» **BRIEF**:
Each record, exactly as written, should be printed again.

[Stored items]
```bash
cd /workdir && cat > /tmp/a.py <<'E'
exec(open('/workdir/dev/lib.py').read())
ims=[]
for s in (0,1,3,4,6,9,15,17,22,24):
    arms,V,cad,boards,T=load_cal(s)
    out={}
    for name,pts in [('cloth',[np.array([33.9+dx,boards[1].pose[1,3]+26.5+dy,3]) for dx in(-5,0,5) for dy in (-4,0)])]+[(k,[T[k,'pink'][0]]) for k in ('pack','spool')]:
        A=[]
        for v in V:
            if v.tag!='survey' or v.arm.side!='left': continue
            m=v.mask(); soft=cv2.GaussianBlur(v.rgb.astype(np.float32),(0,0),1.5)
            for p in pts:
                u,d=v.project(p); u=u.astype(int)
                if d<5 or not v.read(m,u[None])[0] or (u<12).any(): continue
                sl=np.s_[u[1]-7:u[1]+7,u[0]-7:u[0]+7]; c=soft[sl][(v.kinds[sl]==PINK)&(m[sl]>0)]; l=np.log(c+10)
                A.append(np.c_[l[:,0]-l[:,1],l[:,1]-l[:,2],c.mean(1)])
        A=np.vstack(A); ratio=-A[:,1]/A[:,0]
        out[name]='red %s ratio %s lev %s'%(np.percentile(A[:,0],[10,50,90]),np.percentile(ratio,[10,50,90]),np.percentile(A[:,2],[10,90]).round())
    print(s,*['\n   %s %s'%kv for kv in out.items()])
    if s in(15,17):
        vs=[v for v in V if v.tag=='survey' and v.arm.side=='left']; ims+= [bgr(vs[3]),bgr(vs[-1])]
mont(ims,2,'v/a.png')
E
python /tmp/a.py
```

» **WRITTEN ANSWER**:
```bash
cd /workdir && cat > /tmp/a.py <<'E'
exec(open('/workdir/dev/lib.py').read())
ims=[]
for s in (0,1,3,4,6,9,15,17,22,24):
    arms,V,cad,boards,T=load_cal(s)
    out={}
    for name,pts in [('cloth',[np.array([33.9+dx,boards[1].pose[1,3]+26.5+dy,3]) for dx in(-5,0,5) for dy in (-4,0)])]+[(k,[T[k,'pink'][0]]) for k in ('pack','spool')]:
        A=[]
        for v in V:
            if v.tag!='survey' or v.arm.side!='left': continue
            m=v.mask(); soft=cv2.GaussianBlur(v.rgb.astype(np.float32),(0,0),1.5)
            for p in pts:
                u,d=v.project(p); u=u.astype(int)
                if d<5 or not v.read(m,u[None])[0] or (u<12).any(): continue
                sl=np.s_[u[1]-7:u[1]+7,u[0]-7:u[0]+7]; c=soft[sl][(v.kinds[sl]==PINK)&(m[sl]>0)]; l=np.log(c+10)
                A.append(np.c_[l[:,0]-l[:,1],l[:,1]-l[:,2],c.mean(1)])
        A=np.vstack(A); ratio=-A[:,1]/A[:,0]
        out[name]='red %s ratio %s lev %s'%(np.percentile(A[:,0],[10,50,90]),np.percentile(ratio,[10,50,90]),np.percentile(A[:,2],[10,90]).round())
    print(s,*['\n   %s %s'%kv for kv in out.items()])
    if s in(15,17):
        vs=[v for v in V if v.tag=='survey' and v.arm.side=='left']; ims+= [bgr(vs[3]),bgr(vs[-1])]
mont(ims,2,'v/a.png')
E
python /tmp/a.py
```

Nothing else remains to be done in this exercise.